By this time, West-Spencer was beginning to feel the consequences in the heavy lifting of her efforts. She had been at the front lines of many re-entry initiatives in Chicago, but was often overworked and overlooked. Men with whom she worked were awarded accolades and million dollar grants from her curriculum development and assessments. All the while, her organization, Alternative Education Research Institute (AERI), received meager funding.

By shifting her lens to the international landscape of criminal justice, she realized just how rare it was to be a woman, and a Black woman, in criminal justice reform. The uphill battle continued, but became another skirmish.

Next episode

Belize: Crooked Tree Police Station

In 2015, West-Spencer nabbed a professorship at the University of Belize to start a criminal justice program. She garnered the interest of the local academic community because she started research on the country’s criminal justice system.
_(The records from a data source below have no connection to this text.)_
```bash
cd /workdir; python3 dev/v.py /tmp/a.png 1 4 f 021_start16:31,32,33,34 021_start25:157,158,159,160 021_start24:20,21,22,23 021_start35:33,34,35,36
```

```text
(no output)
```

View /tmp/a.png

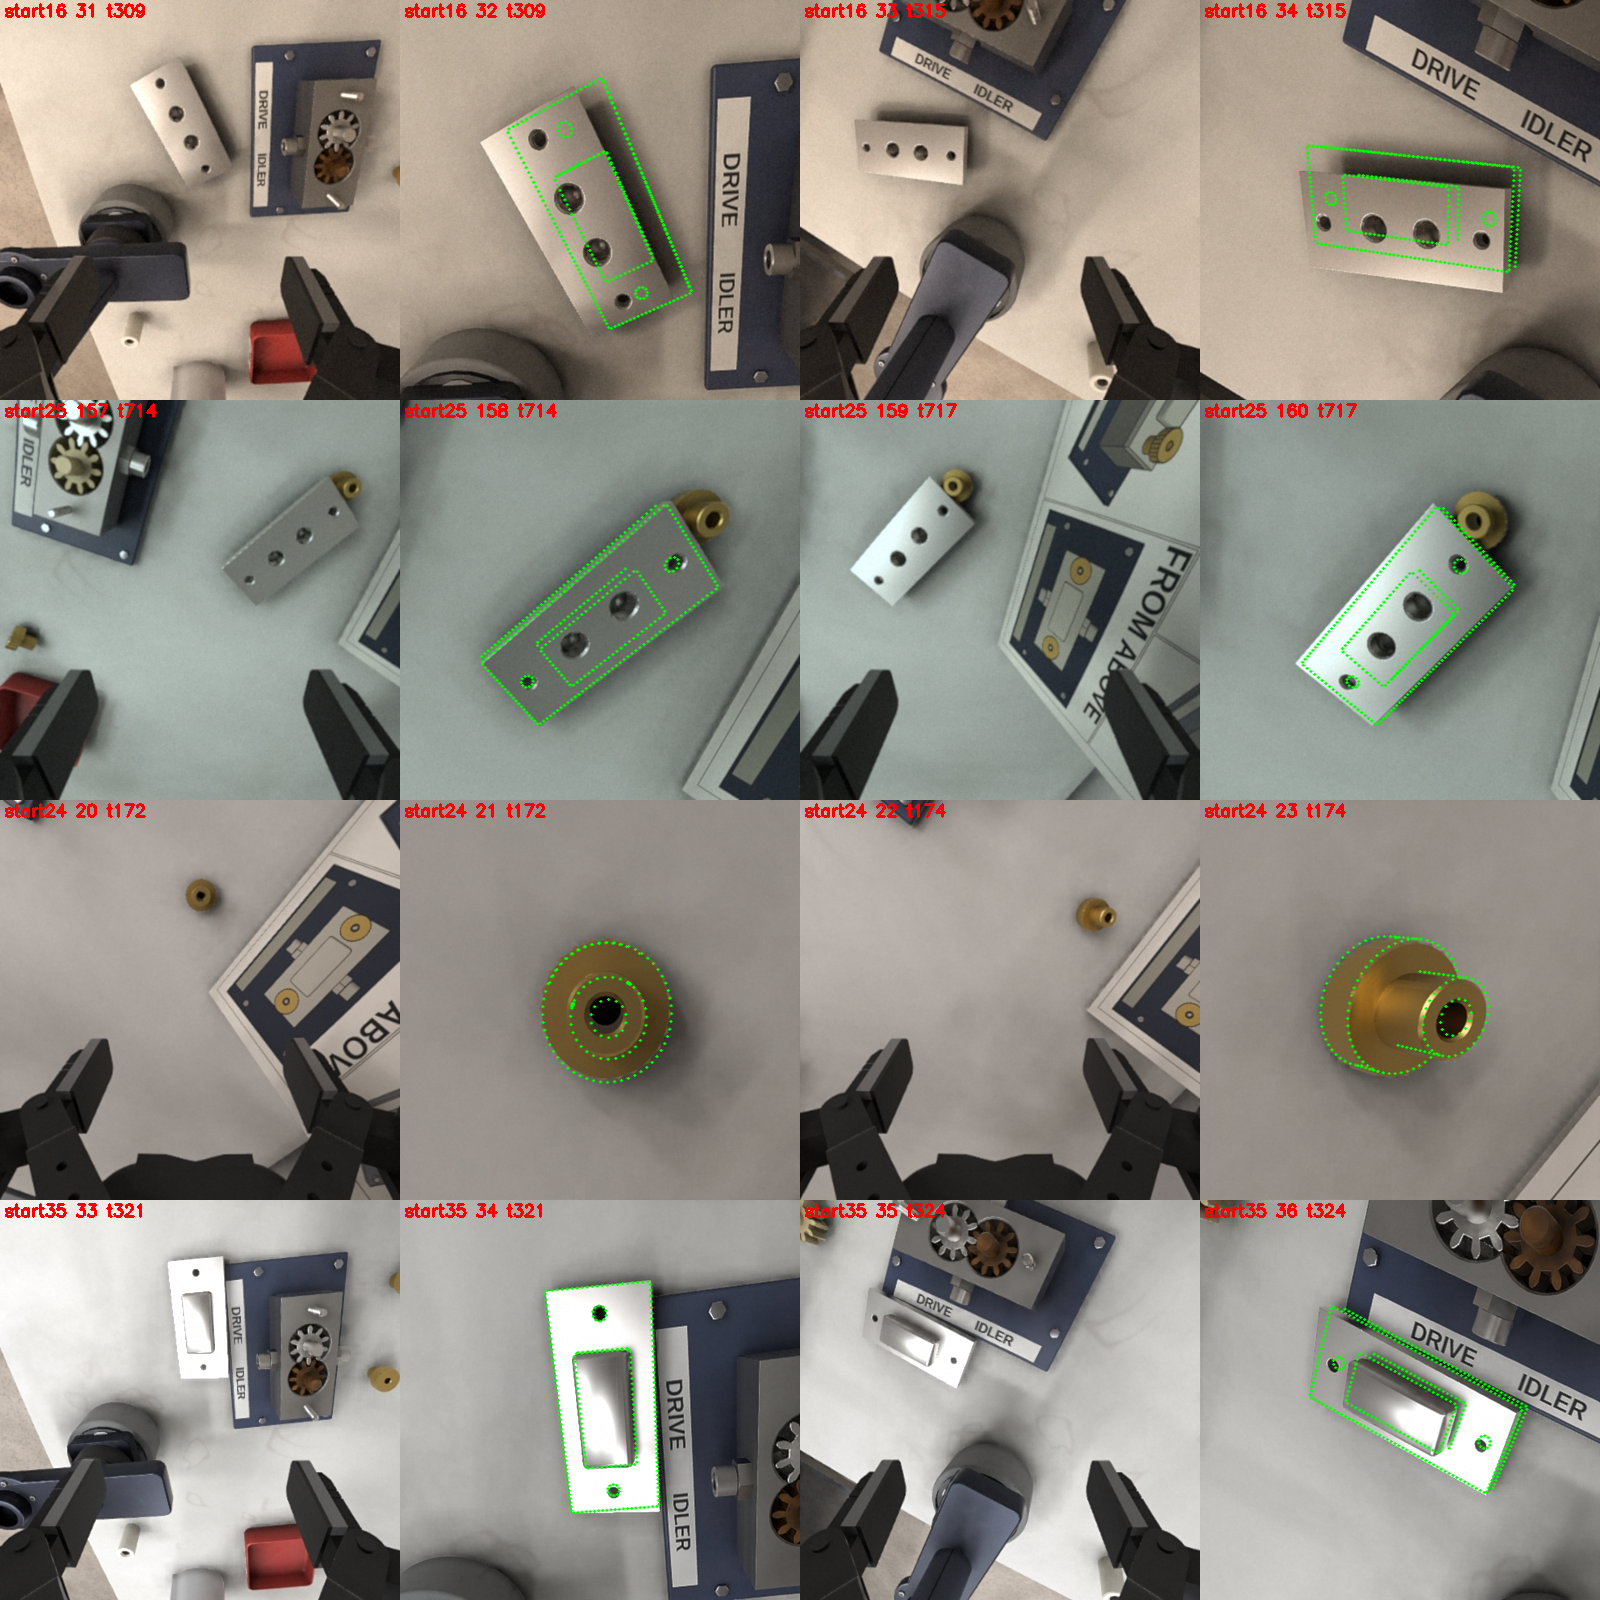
The way that [criminal justice] work[s] [in Belize]is that they have one prison in the entire country and it is run by a non-profit, religious organization. I was really interested in seeing what that dynamic was because it seemed like it was a more, kind of, humane way to house prisoners.

After relocating for her new appointment, she quickly learned that her assumptions were completely wrong.

It was the worst thing that I’ve ever seen and I’ve been in a lot of prisons.

It was very draconian in the way that they housed the offenders. In the way that they treated the offenders, there was a lot of interesting things. But one thing that was very interesting was that the person who actually ran the prison was given the prison by the Prime Minister. He wasn’t at all versed in working with prisoners. He was an American from Texas who owned a construction company.

As it turned out, the owner of the privatized prison ran one of the the largest businesses in the country. He married a Belizean woman and also purported archaic southern Anglo-Protestant beliefs into his jail enterprise.

They actually carried buckets of water to their cells. There were poisonous snakes in some of the cells. Where they said they had programs, there [was]no evidence of programs. And over the loudspeaker, they would blast [ultra-conservative, right-wing Christian] religious programming throughout the prison for all of the inmates. So, it was no way that you could not be indoctrinated.

And one thing that was very interesting was that it was very anti-gay-and-lesbian. You could receive more time or receive some type of punishment if you were seen to engage in [that] type of lifestyle. In my opinion, it was due to what I would consider religious fanaticism in the prison.

She noticed that the academic community turned a blind eye to the prison.

Once I started teaching at the university and we started talking about the system in the classroom, the students would say, ‘We don’t talk about him or what goes on there.’ Older people did not talk about it either for feat that they would receive some type of punishment.

Slowly, the politics of the country impeded her further studies of the prison and disrupted her professorship. To make matters more complicated, West-Spencer arrived into Belize almost four months pregnant.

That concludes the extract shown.